I am no stranger to lost causes. And, while there is always hope, it does appear that David Seymour’s “End of Life Choice” law will receive the necessary endorsement of voters to finally legalise assisted suicide in this country. A significant minority of voters will dissent, however.
I will be one of them.
You may be interested in the reasons why this is. I have no expectation of changing your mind here. It might be, however, that you find some value in understanding how somebody could go against the grain on an issue like this.
Before we begin, however, I confess to being a Roman Catholic. The church holds that homicide is wrong, however inflicted and including by suicide. As a spiritual matter, that is my position too.
As a matter of public policy, however, my religious objection to suicide is beside the point.
We live in a pluralistic society and religious injunctions that are not also sensible to secular reasoning have no claim on the content of the civil law.
I would not, for example, support a law making church attendance compulsory. I would support continuing to recognise theft as a crime, however, not because it breaks one of the Ten Commandments but because a society that tolerates stealing will not last very long. My objection to the principle of legalising the assistance of suicide of the unwell is of a similar nature.
A better example might be the death penalty. The practice of executing criminals violates my sense of the inviolability of life and being a Catholic no doubt has influenced that. Whatever its origin in my case, however, there is nothing exclusively religious about valuing human life as an innately worthy thing and there are plenty of unchurched people who oppose the death penalty on the same grounds.
I would also make clear that, while I fear it may result, I do not believe that advocates of assisted suicide see the issue as an opportunity to control health costs and preserve inheritances. I believe want to help the suffering to kill themselves to bring about an early end to pain and discomfort. That is a perfectly intelligible view that on first examination appears to be quite humane if the means of suicide are available only to those who freely choose it.
The problem is that this very libertarian view of the freedom to choose is quite often, in practice, a myth.
For there to be a real choice, there has to be meaningful alternatives. If we create a regime offering an accelerated and inexpensive death that involves no real burden on the state or people’s families then, unless we are absolutely certain that people will not feel badly about sticking with a longer and much more expensive death that will require family support and may erode inheritances, then we are not really creating that meaningful choice. What we are doing is creating an environment that validates the feelings of people worried they are a burden on their family, friends and caregivers.

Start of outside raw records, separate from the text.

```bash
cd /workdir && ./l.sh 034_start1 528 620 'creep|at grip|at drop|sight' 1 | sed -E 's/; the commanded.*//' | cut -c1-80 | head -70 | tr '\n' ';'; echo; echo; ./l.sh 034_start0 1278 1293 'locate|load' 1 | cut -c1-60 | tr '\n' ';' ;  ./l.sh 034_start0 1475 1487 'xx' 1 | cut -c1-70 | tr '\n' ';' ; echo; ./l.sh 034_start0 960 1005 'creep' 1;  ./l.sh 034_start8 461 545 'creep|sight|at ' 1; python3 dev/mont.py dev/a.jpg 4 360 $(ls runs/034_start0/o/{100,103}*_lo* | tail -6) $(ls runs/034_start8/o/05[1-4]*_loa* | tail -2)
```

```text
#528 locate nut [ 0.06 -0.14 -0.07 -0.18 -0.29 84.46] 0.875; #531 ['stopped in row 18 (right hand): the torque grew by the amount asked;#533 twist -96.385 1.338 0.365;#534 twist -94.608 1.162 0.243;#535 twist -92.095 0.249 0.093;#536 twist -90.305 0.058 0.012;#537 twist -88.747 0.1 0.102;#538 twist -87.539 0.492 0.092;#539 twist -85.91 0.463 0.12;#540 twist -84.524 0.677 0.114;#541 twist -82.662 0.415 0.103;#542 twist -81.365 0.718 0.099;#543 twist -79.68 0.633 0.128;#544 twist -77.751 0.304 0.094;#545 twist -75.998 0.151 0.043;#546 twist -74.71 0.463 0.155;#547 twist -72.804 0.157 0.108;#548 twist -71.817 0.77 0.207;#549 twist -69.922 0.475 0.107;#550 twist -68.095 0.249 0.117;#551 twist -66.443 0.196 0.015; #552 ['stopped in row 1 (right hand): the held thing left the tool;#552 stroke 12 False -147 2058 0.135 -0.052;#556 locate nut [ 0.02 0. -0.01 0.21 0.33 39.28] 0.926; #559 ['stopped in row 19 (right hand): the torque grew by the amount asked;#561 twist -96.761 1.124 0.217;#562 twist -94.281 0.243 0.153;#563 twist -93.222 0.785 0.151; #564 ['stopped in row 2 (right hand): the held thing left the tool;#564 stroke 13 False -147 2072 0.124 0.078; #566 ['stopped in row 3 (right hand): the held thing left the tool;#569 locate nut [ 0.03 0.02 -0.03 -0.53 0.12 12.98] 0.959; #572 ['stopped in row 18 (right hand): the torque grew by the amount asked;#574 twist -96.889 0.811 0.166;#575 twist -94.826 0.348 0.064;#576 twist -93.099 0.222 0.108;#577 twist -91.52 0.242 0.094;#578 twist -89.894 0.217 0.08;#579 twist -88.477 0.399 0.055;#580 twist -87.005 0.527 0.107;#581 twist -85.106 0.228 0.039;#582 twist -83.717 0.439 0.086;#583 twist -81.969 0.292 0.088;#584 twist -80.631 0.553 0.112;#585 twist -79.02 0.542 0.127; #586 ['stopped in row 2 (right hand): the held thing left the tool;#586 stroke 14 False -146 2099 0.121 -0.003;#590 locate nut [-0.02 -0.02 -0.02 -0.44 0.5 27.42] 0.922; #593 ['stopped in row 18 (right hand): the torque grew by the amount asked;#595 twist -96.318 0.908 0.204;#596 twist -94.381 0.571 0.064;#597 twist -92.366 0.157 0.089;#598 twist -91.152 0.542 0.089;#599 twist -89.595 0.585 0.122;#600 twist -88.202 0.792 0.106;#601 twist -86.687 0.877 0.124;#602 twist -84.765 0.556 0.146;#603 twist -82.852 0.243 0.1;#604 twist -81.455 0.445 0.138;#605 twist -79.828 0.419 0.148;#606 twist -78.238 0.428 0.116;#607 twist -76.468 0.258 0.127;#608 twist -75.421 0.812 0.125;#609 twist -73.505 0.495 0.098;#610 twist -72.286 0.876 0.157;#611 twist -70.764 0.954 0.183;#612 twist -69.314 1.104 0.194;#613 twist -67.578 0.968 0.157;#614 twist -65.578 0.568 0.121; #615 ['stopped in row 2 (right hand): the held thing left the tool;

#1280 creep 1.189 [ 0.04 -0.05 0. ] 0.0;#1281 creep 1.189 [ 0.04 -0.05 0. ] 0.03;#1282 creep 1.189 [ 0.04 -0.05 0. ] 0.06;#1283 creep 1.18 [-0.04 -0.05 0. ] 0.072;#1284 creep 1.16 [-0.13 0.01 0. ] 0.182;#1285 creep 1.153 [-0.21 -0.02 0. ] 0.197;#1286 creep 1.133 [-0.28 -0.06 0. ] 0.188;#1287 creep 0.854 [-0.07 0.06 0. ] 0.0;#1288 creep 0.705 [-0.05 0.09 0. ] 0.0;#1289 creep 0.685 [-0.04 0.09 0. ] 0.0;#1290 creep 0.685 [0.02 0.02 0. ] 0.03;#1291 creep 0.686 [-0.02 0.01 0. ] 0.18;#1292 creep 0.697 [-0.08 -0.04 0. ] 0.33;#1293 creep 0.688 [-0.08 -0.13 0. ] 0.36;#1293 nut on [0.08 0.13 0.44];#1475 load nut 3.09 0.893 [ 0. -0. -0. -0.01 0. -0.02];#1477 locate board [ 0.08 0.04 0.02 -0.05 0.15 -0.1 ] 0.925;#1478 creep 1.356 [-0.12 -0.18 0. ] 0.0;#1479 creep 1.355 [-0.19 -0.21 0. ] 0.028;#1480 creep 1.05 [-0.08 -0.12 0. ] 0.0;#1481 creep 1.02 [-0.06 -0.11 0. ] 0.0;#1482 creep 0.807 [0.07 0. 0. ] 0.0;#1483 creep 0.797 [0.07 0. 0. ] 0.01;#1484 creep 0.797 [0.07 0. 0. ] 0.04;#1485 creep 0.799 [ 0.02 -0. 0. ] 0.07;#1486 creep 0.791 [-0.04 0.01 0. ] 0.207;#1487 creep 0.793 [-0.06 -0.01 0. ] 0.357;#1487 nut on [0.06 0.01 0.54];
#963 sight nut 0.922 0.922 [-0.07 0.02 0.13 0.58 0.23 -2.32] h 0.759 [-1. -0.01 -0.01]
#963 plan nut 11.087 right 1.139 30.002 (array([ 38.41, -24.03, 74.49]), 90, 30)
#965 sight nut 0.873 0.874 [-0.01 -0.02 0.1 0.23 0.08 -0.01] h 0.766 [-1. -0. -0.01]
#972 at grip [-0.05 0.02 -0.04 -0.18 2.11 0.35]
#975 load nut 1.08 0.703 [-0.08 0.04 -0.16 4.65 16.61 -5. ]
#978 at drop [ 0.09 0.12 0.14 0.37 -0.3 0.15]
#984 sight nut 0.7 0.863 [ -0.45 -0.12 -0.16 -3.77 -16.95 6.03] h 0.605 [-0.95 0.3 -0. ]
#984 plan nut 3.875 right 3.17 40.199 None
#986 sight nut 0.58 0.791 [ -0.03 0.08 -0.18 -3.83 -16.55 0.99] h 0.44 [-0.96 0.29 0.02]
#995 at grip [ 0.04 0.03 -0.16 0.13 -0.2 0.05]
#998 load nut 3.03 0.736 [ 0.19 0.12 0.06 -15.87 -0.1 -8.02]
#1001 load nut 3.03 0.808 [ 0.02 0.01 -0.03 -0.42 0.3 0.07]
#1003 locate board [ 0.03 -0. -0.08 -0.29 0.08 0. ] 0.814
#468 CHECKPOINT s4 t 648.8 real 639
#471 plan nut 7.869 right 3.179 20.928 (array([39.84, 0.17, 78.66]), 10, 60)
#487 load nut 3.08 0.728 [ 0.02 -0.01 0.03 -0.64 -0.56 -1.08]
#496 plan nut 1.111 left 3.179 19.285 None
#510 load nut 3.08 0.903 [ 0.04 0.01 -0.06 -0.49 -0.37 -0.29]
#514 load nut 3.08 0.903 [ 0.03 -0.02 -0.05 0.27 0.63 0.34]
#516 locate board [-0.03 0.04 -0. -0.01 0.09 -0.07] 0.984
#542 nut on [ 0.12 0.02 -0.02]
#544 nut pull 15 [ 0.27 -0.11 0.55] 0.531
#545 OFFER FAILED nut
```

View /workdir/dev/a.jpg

A friend of mine was recently admitted to hospital after suffering a heart attack. While he was in one of the wards, he overheard a discussion between a nurse or doctor and an elderly patient who was being moved to a different hospital for heart surgery. The subject of non-resuscitation came up, and the staff member stressed at great length how distressing it would be to wake up with people jumping all over you as they tried to keep you alive.
This is not the first time I have heard about that kind of subtle pressure being applied in this way. And that’s what it is. And maybe in theory you can do away with it, but the trouble is that once you grant that some lives aren’t worth living, no matter how short, you are giving in to an ominous logic.

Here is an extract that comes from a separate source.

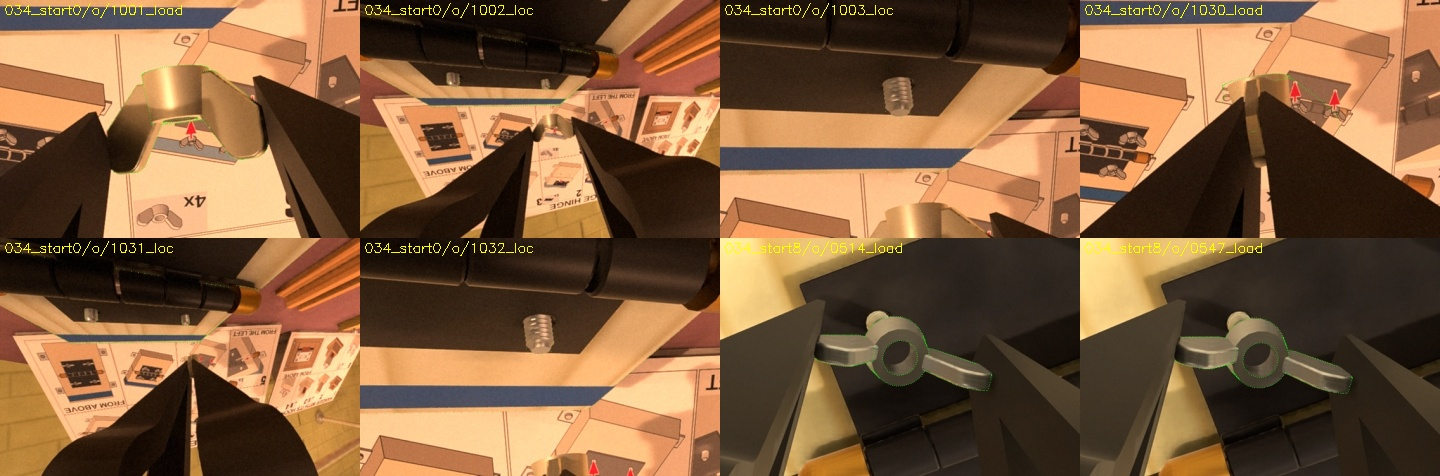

There is no way that a young person would be subject to persistent questioning over the wisdom of being resuscitated. It just wouldn’t happen. And it is dangerous to reinforce the temptation to see things that way by giving an official imprimatur to suicide as a solution to suffering.
There are all sorts of practical reasons to oppose this law. However, strictly drafted, for example, there will always be some cases that go through which, by design, should not. No system conceived of and operated by humans is perfect and if the fear of executing the innocent is a good reason to reject the death penalty, the same logic holds here.
Why should we rely on the paper safeguards written into the law when similar safeguards were quickly outstripped by practice in the case of abortion when it was partially legalised in the 1970s?
Ultimately, however, I would reject assisted suicide even if I did believe that the law, as written, could be flawlessly executed at all times.
People supporting this law are, I am sure, doing so out of what they consider to be compassion for those fearful of a painful and protracted death. But the risks involved are real (as doctors and nurses specialising in end of life care have attested). Before we countenance this we should, at the very least, be ensuring that access to palliative care is readily available to all New Zealanders without cost.
That’s not going to happen. I will dutifully line up tomorrow and vote against the measure. I will do this knowing that it will be a vain effort and with grave concern for New Zealand not as a Roman Catholic, but as somebody with real worries about the implications of what we are doing for my vulnerable compatriots.